By Jack Rybicki, Managing Principal of Industry, CLA and Chris Hesse, Principal at CLA.
This article was originally published on Nov. 20, 2020. It has been updated to reflect a possible spending bill that would reverse treasury guidance, allowing borrowers to receive the benefits of their deductions.
Key insights
- Congress could act to overturn the Treasury’s PPP loan expense deductibility guidance. We expect to learn whether Congress will act by Dec. 11, 2020.
- Revenue Ruling 2020-27 sets forth the IRS’s determination that a PPP borrower may not deduct eligible expenses on its 2020 tax return if the borrower has a “reasonable expectation” that its PPP loan will be forgiven.
- “Reasonable expectation” is present regardless of whether the borrower has filed its application for PPP loan forgiveness or has been informed by its PPP lender of the loan forgiveness decision prior to the end of the tax year.
- Revenue Procedure 2020-51 provides a safe harbor allowing a PPP borrower to claim a deduction for otherwise non-deductible eligible expenses if forgiveness is denied in whole or in part, or, if the PPP borrower decides not to request forgiveness.
Understand the Impact of These Rulings on Your 2020 Taxes
On Nov. 18, the Internal Revenue Service (IRS) issued Revenue Ruling 2020-27 and Revenue Procedure 2020-51. This guidance collectively addresses the timing of the disallowance of deduction of eligible costs incurred during 2020 that were paid using proceeds from a loan guaranteed under the Paycheck Protection Program (PPP).

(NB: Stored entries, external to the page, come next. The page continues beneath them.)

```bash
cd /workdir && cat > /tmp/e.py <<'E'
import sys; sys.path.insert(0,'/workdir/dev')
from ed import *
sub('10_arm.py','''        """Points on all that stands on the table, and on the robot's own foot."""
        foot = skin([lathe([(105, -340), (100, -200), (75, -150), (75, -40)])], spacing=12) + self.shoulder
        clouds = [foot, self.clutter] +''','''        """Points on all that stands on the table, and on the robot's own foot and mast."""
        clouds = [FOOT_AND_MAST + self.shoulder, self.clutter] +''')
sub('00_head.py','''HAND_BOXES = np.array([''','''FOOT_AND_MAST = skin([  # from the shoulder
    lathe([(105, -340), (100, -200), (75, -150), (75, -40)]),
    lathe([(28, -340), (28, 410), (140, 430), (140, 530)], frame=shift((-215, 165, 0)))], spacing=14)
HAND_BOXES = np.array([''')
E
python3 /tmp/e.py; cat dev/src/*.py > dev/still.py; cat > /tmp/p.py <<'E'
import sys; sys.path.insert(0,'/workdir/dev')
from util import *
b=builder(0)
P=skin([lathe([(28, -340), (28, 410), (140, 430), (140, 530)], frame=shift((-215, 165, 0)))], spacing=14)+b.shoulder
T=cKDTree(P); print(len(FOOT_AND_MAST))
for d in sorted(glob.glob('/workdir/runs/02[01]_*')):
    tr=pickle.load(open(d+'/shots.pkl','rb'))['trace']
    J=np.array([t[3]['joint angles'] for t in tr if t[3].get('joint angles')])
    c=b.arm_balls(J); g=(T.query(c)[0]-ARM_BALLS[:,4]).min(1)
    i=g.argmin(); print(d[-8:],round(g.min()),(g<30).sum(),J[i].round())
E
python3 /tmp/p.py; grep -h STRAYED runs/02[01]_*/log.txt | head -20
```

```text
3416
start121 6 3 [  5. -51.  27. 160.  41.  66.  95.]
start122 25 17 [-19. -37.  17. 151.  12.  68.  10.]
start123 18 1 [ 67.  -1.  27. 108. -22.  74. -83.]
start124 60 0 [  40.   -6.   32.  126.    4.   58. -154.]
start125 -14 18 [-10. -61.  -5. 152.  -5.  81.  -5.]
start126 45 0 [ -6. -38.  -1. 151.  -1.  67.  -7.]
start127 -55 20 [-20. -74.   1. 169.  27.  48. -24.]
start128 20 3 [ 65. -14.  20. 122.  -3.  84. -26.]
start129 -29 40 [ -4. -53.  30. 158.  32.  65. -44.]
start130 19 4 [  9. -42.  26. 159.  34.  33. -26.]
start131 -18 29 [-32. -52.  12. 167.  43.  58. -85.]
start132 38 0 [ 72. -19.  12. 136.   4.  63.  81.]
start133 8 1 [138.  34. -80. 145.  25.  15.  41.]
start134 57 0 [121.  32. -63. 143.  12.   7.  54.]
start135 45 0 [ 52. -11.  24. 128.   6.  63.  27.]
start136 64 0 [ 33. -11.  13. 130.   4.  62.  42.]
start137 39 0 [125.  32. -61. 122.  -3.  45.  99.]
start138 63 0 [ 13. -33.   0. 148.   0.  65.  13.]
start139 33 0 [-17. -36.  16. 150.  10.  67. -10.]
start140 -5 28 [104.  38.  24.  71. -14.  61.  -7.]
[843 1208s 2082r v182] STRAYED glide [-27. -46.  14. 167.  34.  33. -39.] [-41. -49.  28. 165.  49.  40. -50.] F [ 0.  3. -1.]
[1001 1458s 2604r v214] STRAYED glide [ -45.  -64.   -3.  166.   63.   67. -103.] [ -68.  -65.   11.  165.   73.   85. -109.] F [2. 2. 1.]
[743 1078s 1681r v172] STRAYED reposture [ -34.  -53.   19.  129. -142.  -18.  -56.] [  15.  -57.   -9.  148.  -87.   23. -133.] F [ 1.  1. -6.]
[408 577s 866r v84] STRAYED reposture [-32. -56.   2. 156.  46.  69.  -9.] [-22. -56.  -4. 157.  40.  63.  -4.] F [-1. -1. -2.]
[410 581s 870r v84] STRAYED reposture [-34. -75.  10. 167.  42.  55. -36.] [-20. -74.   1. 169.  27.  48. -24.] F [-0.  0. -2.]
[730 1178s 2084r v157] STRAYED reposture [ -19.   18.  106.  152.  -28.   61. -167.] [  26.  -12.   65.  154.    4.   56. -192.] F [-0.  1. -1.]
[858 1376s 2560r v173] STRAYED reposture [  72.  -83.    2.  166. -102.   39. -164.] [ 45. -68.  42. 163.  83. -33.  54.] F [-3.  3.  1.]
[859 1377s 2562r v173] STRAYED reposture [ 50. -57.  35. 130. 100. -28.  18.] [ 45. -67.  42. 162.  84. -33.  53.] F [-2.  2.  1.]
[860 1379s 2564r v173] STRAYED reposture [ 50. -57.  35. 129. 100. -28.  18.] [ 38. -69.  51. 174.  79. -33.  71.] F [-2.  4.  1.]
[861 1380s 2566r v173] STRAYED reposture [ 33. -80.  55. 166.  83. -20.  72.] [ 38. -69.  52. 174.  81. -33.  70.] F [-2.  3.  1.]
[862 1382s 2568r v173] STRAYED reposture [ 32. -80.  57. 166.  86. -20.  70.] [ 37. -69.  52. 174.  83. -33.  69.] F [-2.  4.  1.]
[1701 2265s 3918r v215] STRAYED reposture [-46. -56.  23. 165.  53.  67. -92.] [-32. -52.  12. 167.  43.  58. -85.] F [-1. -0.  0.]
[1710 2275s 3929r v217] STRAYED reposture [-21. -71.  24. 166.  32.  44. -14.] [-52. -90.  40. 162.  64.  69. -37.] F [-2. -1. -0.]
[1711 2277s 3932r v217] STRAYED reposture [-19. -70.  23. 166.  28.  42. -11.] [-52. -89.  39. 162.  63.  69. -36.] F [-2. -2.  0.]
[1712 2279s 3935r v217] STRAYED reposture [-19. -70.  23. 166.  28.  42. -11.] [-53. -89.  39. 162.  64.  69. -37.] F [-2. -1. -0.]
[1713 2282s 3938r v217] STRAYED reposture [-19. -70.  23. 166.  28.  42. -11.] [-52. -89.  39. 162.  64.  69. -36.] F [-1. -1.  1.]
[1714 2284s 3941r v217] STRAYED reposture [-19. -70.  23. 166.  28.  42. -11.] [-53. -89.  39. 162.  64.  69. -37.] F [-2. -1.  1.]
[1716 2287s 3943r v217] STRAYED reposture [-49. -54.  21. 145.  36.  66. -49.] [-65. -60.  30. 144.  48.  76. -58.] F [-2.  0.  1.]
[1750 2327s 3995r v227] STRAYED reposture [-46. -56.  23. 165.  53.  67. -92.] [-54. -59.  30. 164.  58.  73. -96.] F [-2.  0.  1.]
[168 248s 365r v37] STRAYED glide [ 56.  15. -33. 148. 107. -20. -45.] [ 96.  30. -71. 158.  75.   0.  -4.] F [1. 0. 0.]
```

The IRS has determined that if a PPP borrower “reasonably expects” to have the PPP loan forgiven, the PPP borrower may not deduct eligible expenses in its 2020 taxable year. Revenue Ruling 2020-27 provides clarity that a “reasonable expectation of forgiveness” is likely present:
- Regardless of whether the PPP borrower has filed its application for PPP loan forgiveness prior to the end of its tax year, and,
- Even if the PPP lender has not notified the PPP borrower of forgiveness prior to the end of its tax year.
Safe harbor
Revenue Procedure 2020-51 provides a safe harbor allowing a PPP borrower to claim a deduction on its 2020 tax return related to these otherwise non-deducted eligible expenses if:
- The PPP borrower’s request for forgiveness is denied in whole or in part, or,
- The PPP borrower decides not to request forgiveness of its PPP loan.
If one of the two events above occurs subsequent to the end of the PPP borrower’s 2020 tax year, the expense deduction can be included on either a timely filed (including extensions) original income tax return for the 2020 tax year, an amended return for the 2020 tax year, or the PPP borrower’s timely filed 2021 original income tax return.
If a borrower uses the safe harbor to deduct the expenses on its 2020 originally filed or amended tax return, a statement titled “Revenue Procedure 2020-51 Statement” must accompany the return.
Could guidance be overturned?
The intent of Congress in passing the CARES Act is clear: the law specifically exempts PPP loan forgiveness from taxability. The revenue ruling issued by the IRS in effect will generate taxable income as a result of disallowing expenses.
Senators Grassley and Wyden, the majority and minority leaders of the Senate Finance Committee (which controls tax legislation in the Senate) issued a joint press release, “Treasury Misses the Mark on PPP Loan Expense Deductibility Guidance,” reiterating that it was the intent of Congress for borrowers to receive the benefit of their deductions.
We expect to learn whether Congress will act by the end of the day, Dec.11, 2020. If it does not, the issue might be taken up by the next Congress, but action might not happen until February 2021, at the earliest.
- Both houses of Congress are in session through Dec. 11, providing two weeks post-Thanksgiving for Congress to act.
- The spending bill must be passed by Dec. 11.
A prudent course may be to continue your year-end planning but implement your decisions after we learn what Congress may pass yet this year.